On 5/1/2025 7:25 AM, Alan Grayson wrote:
On Wednesday, April 30, 2025 at 11:06:07 PM UTC-6 Brent Meeker wrote:
On 4/30/2025 5:54 PM, Alan Grayson wrote:
On Wednesday, April 30, 2025 at 2:41:43 PM UTC-6 Brent Meeker wrote:
On 4/30/2025 4:29 AM, John Clark wrote:
On Tue, Apr 29, 2025 at 8:09 PM Brent Meeker
<[email protected]> wrote:
*>> If you place two macroscopic conductive plates
close to each otherthe Casimir Effect will cause the
two plates to attract each other; this occurs
regardless of if you make any measurements or not.
It happens because there are fewer virtual particles
between the two plates than there are outside the
plates. And virtual particles exist because it's
impossible for the energy in the electromagnetic
field to be exactly zero for any arbitrary length of
time; and the shorter the time the greater the
deviation from zero it's likely to be. *
/>That's why the qualification about measure like
interactions. The two conductive plates exclude longer
wavelengths. /
*Yes.*
*
*
/> I don't recall that the effect depended on duration. /
*Heisenberg's uncertainty principle is not just about the
relationship between momentum and position, it also insists
there is a similar relationship between energy and time; the
shorter amount of time the greater the random variation from
a zero value there is. *
In quantum mechanics /*energy*/ and the /*time per unit
change of a variable*/ are conjugate variables. So they
satisfy an Heisenberg uncertainty relation, often written
$\Delta E \Delta t \geq \hbar$ . This is sloppy though and
not quite right. What is right is given any operator $A$ and
the Hamiltonian $H$ defining the time evolution of $A$, then
$\Delta A \Delta H \geq \frac{1}{2} \hbar [d<A>/dt]$ . In
this case I don't see what is the time per unit change in the
expected value of the energy density between the plates? The
plates are assumed stationary.
Brent
In the time-energy form of the HUP, what is the role of time as
an operator? What does *time per unit change of a variable* mean?

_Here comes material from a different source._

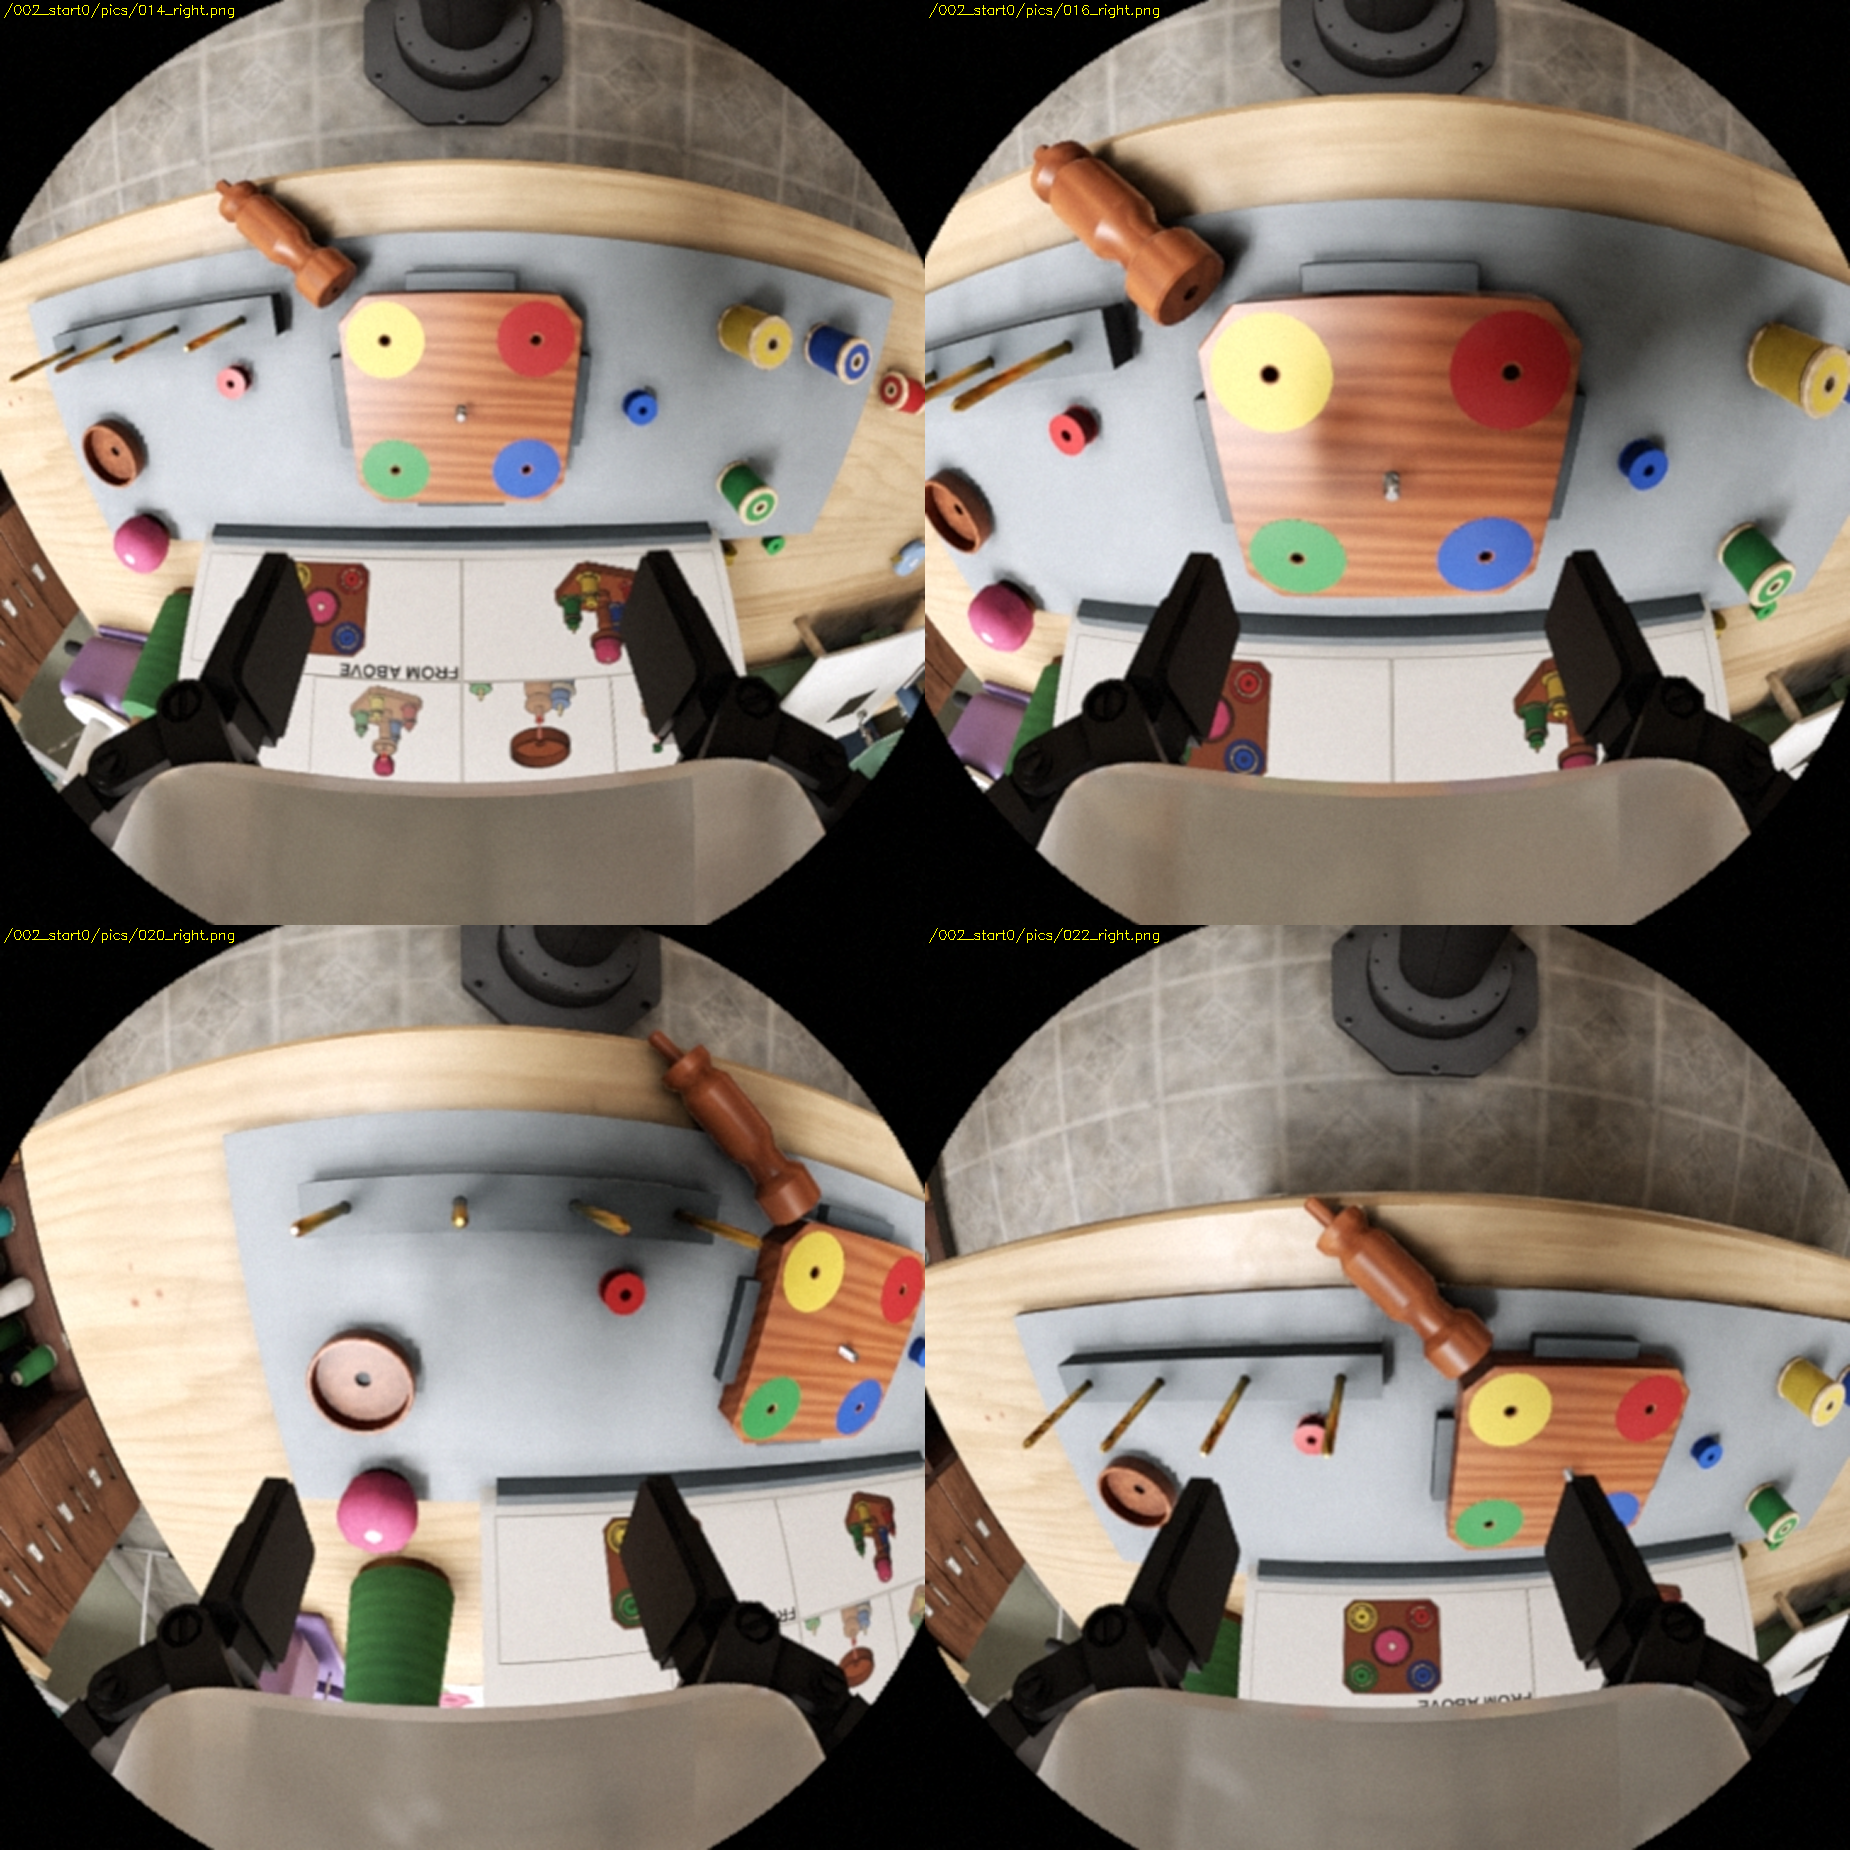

Which variable is referenced? About virtual particles; aren't
they elements of a perturbation expansion and thus not to be
considered real since those terms violate conservation of energy?
TY, AG
That's why I include the equations (although I see they didn't get
converted to display). It can be any variable whose change is
encoded by the Hamiltonian, A and H respectively in the equation.
It doesn't have anything to do with how you might solve the
equations; which is where perturbation expansions and virtual
particles enter.
Brent
Can you give some examples of what A could be, and mustn't A be an
/operator,/ not a variable, that commutes with H?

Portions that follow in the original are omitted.